When Employees Can (& Can't) Be Forced to Sign a Non-Compete
Can an Employer Compel Existing Employees to Sign a Non-Compete Agreement?
The Competing Policy Arguments Both For - And Against - Allowing Employers to Push Existing Employees to Sign a Non-Compete
"We now turn to the heart of the plaintiff's argument, the absence of additional consideration for the restrictive covenant, which he claims was necessary because he already had been hired as an independent contractor some months before. As the plaintiff contends, courts in other jurisdictions have held that some additional consideration, not the mere continuation of employment (the consideration asserted by the defendant in this case) must be given to support a restrictive covenant once employment has begun (see, Freeman v. Duluth Clinic, 334 N.W.2d 626 [Minn]; George W. Kistler, Inc. v. O'Brien, 464 Pa 475, 347 A2d 311; Mail–Well Envelope Co. v. Saley, 262 Or. 143, 497 P.2d 364; Kadis v. Britt, 224 N.C. 154, 29 S.E.2d 543; Schneller v. Hayes, 176 Wash. 115, 28 P.2d 273; Morgan Lumber Sales Co. v. Toth, 41 Ohio Misc. 17, 321 N.E.2d 907). The reasoning underlying this view may be stated simply: since the employer's obligation under the covenant amounted to do no more than to employ the employee executing the covenant, something the employer already had agreed to do at the time of the initial employment, no consideration was given for the later agreement (see, Perthou v. Stewart, 243 F.Supp. 655, 658, citing McCombs v. McClelland, 223 Or. 475, 476, 483, 354 P.2d 311).

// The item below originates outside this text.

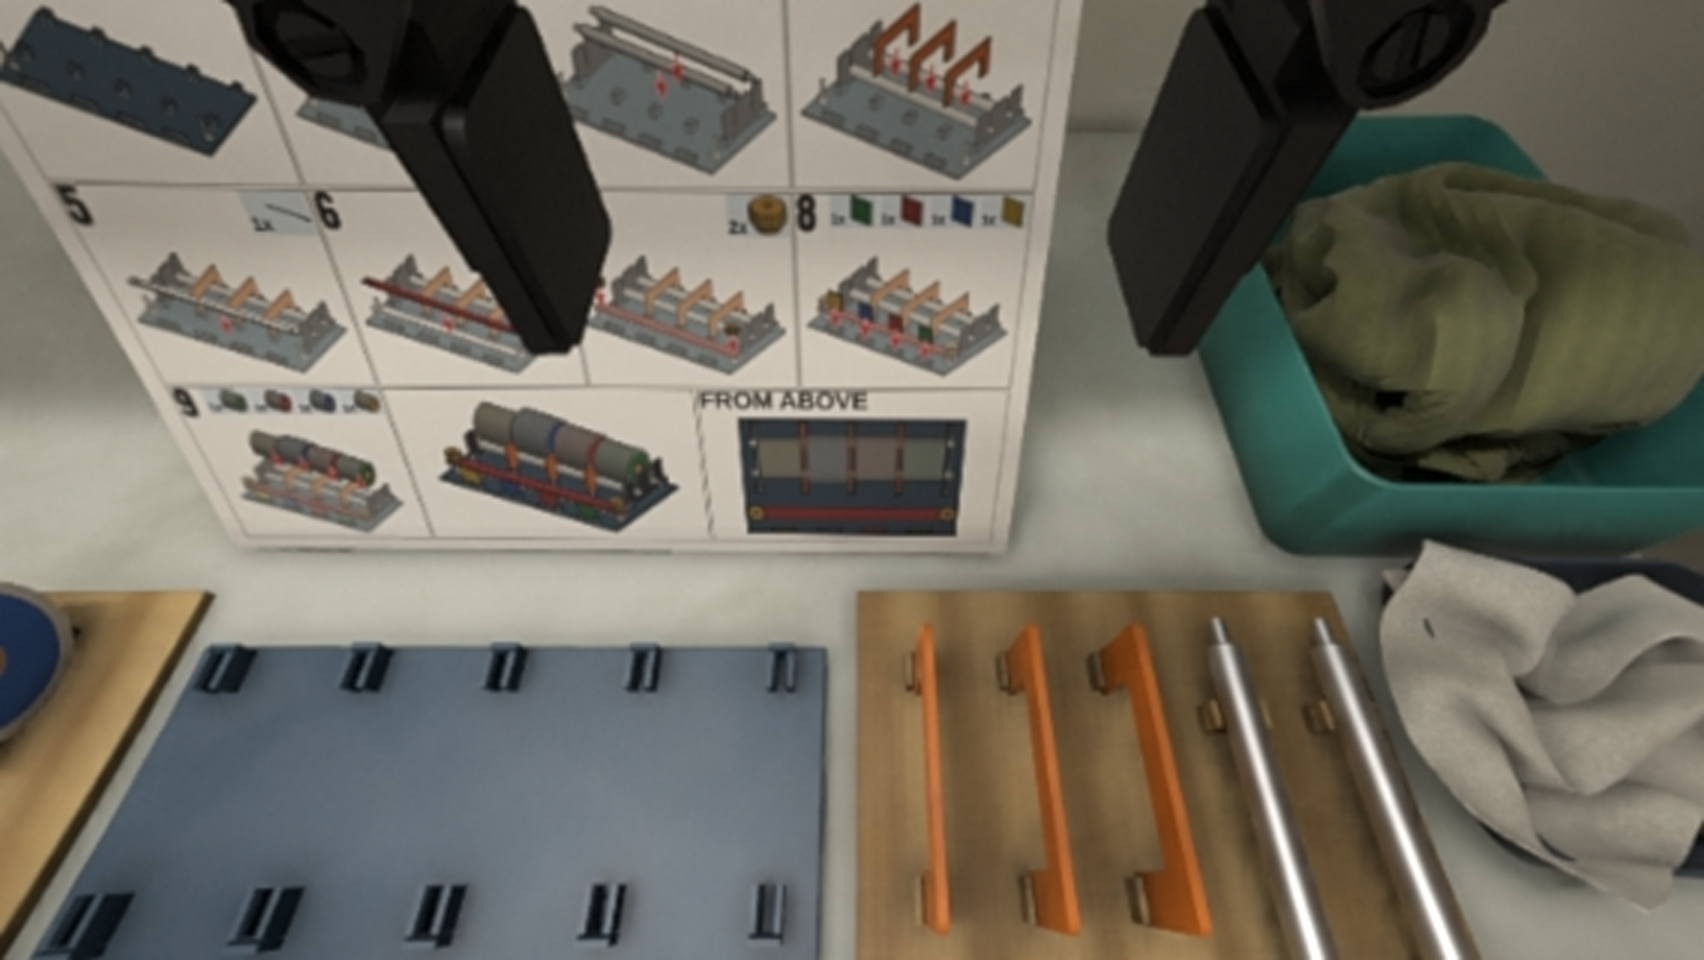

"On the other hand, there are a number of courts which have recognized continued employment as consideration sufficient to support a covenant not to compete where discharge was the alternative or where the employee remained with the employer for a substantial time after the covenant was signed (Affiliated Paper Cos. v. Hughes, 667 F.Supp. 1436 [ND Ala]; Mattison v. Johnston, 152 Ariz 109, 730 P2d 286; Research & Trading Corp. v. Powell, 468 A.2d 1301 [Del Ch]; Corroon & Black of Illinois, Inc. v. Magner, 145 Ill.App.3d 151, 98 Ill.Dec. 663, 494 N.E.2d 785; Hogan v. Bergen Brunswig Corp., 153 N.J.Super. 37, 378 A.2d 1164; Thomas v. Coastal Industrial Services, Inc., 214 Ga. 832, 108 S.E.2d 328; Roessler v. Burwell, 119 Conn. 289, 176 A. 126)."We believe the latter position to be the better view. Because in at-will employment the employer has the right to discharge the employee (or, as here, an independent contractor providing services under a similar arrangement), without cause, and without being subject to inquiry as to his or her motives (Sabetay v. Sterling Drug, supra ), forbearance of that right is a legal detriment which can stand as consideration for a restrictive covenant ..."Accepting the plaintiff's position would mean that the employer would have to fire the at-will employee and then immediately offer to rehire the employee on the condition that he or she sign the covenant in order to protect the covenant from a later attack that it lacked consideration (see, McRand, Inc. v. Van Beelen, 138 Ill.App.3d 1045, 93 Ill.Dec. 471, 486 N.E.2d 1306)."We will not encourage unnecessary legal dramatics."
The answer as to whether an employer can compel an existing employee to sign a restrictive covenant - without offering anything in exchange for it other than continued employment - depends almost entirely on the jurisdiction that you're in. In New York (where I practice), the answer is yes. Of course, this only means that the agreement passes the first hurdle, and isn't automatically invalidated out of the gate for lack of consideration. That does not mean the agreement cannot be invalidated on other grounds, such as overbreadth in geographic scope or duration.